The reservoir in the central part of the Alberta portion of the Deep Basin Montney Trend yields the promise of a resource play that may be as extensive, productive and rich in liquids as the best portion of the Eagle Ford Shale in southern Texas. Various geological and petro-physical parameters are compared, along with initial production signatures to show the similarities with the liquids rich, Eagle Ford analog. Liquid and gas analyses are recombined at various, observed, condensate/gas ratios and subsequently input into a compositional simulation model.
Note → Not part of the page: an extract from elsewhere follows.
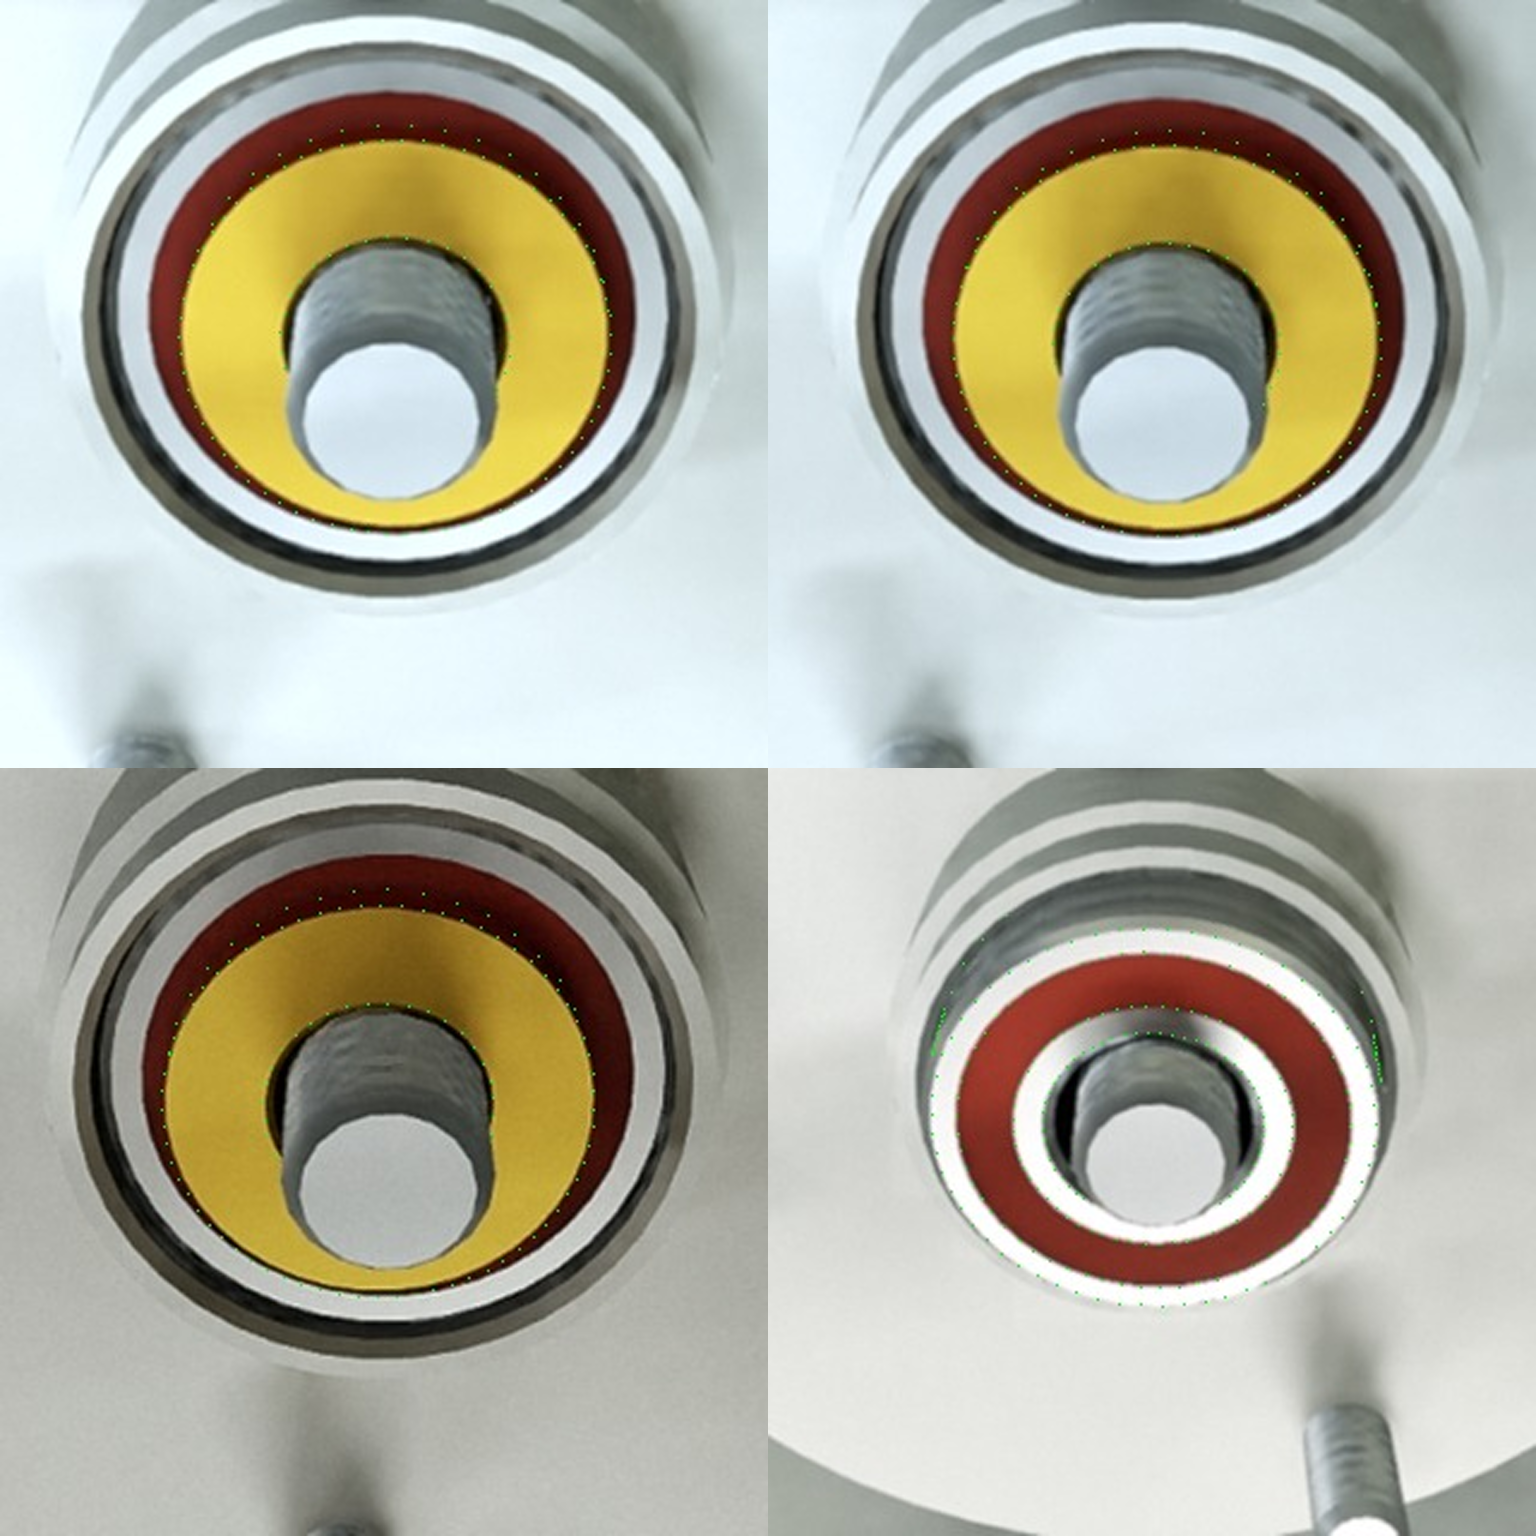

The extreme representations of these fluid characterizations, varying from rich gas to volatile oil, can be used to achieve comparable history matches of producing wells.
The reservoir fluid grades from a rich gas (50 Bbl/MMcf condensate) to a light crude system (3,350 scf/Bbl), from west to east, with a coincident rise in elevation of 100 m. There are no ‘traps" holding the fluid in place other than the very low permeability of the reservoir. Large flow potential gradients exist from the westerly, down-dip, gas rich portion of the reservoir, toward the easterly more liquids rich region. This dynamic liquid on top of gas situation is upside down relative to conventional trapped hydrocarbon deposits. It is the result of dissipation of hydrocarbons away from their point of source and the fact that the catagenesis process converts source materials preferentially to methane with increased depth and temperature. This situation is known to occur in a number of deep basin, over pressured, mixed hydrocarbon deposits in North America including the Montney, the Eagle Ford and the Utica.
Reservoir modeling is complicated by the need to initialize a model with lower density fluid underlying more dense fluid and with large potential gradients through the hydrocarbon column. This study illustrates a method used to establish the initial, dynamic as to geologic time, state of fluid distribution. It goes on to illustrate why conventional means of characterizing reservoir fluids are inappropriate due to the nature of the reservoir fluid distribution and, possibly, misleading. Fluids sampled from a point source, be it from a surface location or the bottom of a horizontal well’s vertical section, is not representative of the phase distribution along the entire horizontal well lateral. The 2,430 meter long, Montney horizontal lateral, located at 9–12–64–4W6M, straddles a transition zone that penetrates myriad hydrocarbon phases and compositions, the aggregate of which cannot be represented by a single phase envelope. These types of wells could be classified as either "Gas" or "Oil" if using conventional criteria, depending upon which liquid/gas ratio was used to recombine fluids. The usual, conventional, methods of classifying should therefore be discontinued for wells producing from deep-basin, over-pressured, mixed-hydrocarbon-saturated reservoirs.
Data from a detailed core analysis (61m core), and various re-combined fluid analyses, are used to achieve a history match of initial production data from the liquids rich Montney well producing within the Kakwa field. The compositional simulation model is used to run sensitivities on 1) liquid yields and corresponding re-combined reservoir fluid, 2) permeability modifications to the hydraulic fracture and stimulated reservoir volume (affecting fracture conductivity), and 3) quantities of reservoir gas that has migrated up-structure from the source, if necessary, to achieve comparable history matches.
The quantity of gas migration is controlled by invoking a miscible flood, 200 years prior to the beginning of well production and varying the permeability within high permeability streaks, or "fractures", to essentially replicate gas migration from the high temperature source in this unconventional reservoir. The "injector" and "producer" used at either end of the reservoir structure, in this model, are used to facilitate the movement of relatively small amounts of gas. The model is initialized, for the purpose of history matching (and forecasting), with a model that not only has a "fingering" distribution of phases and compositions, within the transition zone, but also represents the varying pressure gradients observed along the reservoir dip. Up-dip the pressure gradient approaches 10.5 kPa/m while the down-structure end of this reservoir yields gradients that exceed 13.5 kPa/m.
The ultimate purpose of this study is to show what geological conditions prevail within this particular area of the Montney play and why they make this the ideal location for liquids rich gas production. It will show how much detail is required (or not) to generate a representative forecast model or type curve. It will also attempt to quantify error bars associated with parameters typically defined for this purpose, particularly those related to the range of solution gas/oil ratios (or liquid yields) that generate comparable history matches. And finally, this study will show what impact the characterization of reservoir fluids may have on well spacing and reservoir development plans.